Le discours amoureux : La grande originalité de Pétrarque est d’avoir élaboré un véritable discours amoureux, soit avec Laure, soit avec la nature, soit avec lui-même. La profondeur de ses sonnets vient des multiples perspectives introduites par l’échange de parole. Bien que Laure ne puisse évidemment répondre, sa présence est presque palpable. Quant au poète lui-même, il ne prend pas les traits figés d’un rôle esquissé une fois pour toute. Il est au contraire changeant et modulable au cours du temps.
Un hommage immortel : Cependant, Pétrarque ne parle pas seulement d’amour. Le Canzoniere est également le reflet de son désir de gloire. Il sait que ses vers, écrits dans une langue nouvelle, l’italien n’étant alors pas fixé et n’étant pas considéré comme une langue littéraire, ainsi que l’éloquence de ses élégies le rendront immortels autant qu’il souhaite rendre Laure éternelle.

Résumé

Pétrarque a travaillé au Canzoniere la plus grande partie de son existence, en en faisant à la fois un laboratoire de création et un jardin secret. Les dernières années de sa vie, il a organisé la composition de l’ensemble, parfois en réécrivant certains passages. La structure est en deux partie :

  • la première partie est consacrée à l’évocation de la personne de Laure, de sa douceur, et de l’amour que le poète éprouve pour elle ;
  • la seconde partie, marquée par la mort de Laure, détaille la solitude du poète, plongé dans un dialogue intérieur avec la femme aimée et revisitant ses souvenirs.

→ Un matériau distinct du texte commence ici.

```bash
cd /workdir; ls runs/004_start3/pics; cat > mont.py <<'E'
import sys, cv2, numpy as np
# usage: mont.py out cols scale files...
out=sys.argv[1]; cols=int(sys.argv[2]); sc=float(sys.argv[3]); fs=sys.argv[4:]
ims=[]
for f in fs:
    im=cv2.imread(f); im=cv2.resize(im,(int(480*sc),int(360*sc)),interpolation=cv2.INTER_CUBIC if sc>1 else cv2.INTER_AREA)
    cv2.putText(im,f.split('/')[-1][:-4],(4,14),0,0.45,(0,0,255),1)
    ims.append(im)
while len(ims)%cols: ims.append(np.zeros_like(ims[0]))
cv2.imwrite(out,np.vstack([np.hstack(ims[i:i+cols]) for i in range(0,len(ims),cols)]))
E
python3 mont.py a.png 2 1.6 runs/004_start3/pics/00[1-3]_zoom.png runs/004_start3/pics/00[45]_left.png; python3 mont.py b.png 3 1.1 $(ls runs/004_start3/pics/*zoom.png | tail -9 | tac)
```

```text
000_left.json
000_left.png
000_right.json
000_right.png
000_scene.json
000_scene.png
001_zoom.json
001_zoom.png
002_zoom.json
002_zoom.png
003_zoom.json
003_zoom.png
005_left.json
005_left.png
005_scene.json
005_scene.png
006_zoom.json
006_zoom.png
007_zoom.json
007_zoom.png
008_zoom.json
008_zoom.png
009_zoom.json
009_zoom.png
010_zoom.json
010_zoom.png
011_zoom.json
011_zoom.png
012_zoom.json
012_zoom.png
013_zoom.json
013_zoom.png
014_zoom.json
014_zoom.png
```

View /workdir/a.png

L’ensemble comprend 317 sonnets, 29 chansons (qui donnent leur titre à l’ensemble), 9 sextines, 7 ballades et 4 madrigaux.

Le total de 366 poèmes est symbolique : on peut y voir soit l’addition d’un poème par jour plus une chanson finale dédiée à la Vierge ; soit une référence à l’année bissextile de la mort de Laure.

Malgré cette composition rigoureuse, il ne s’agit pas ici d’un journal poétique ni d’un récit chronologique. Pétrarque insiste cependant sur certaines dates anniversaires, comme celle de la rencontre initiale.

Pétrarque parle d’amour d’une façon totalement idéalisée. Les nombreuses description de Laure ne permettraient pas de la reconnaître. Ce ne sont pas ses traits individuels qui sont retenus par le poète mais des qualificatifs, qui font d’elle une créature lumineuse et pure. Plus le recueil progresse, plus Laure est transfigurée ; sa mort fait d’elle une présence presque aussi sainte que celle de la Vierge.

Il analyse également toute la palette de ses sentiments intérieurs. Pétrarque et Laure ne forment pas un couple, puisqu’ils n’ont pas pu se marier, mais il n’y a pas exactement ici d’amour malheureux. Laure est placée trop haut sur un piédestal pour être la compagne du poète à proprement dit, mais elle ne le rejette pas ni ne joue avec lui.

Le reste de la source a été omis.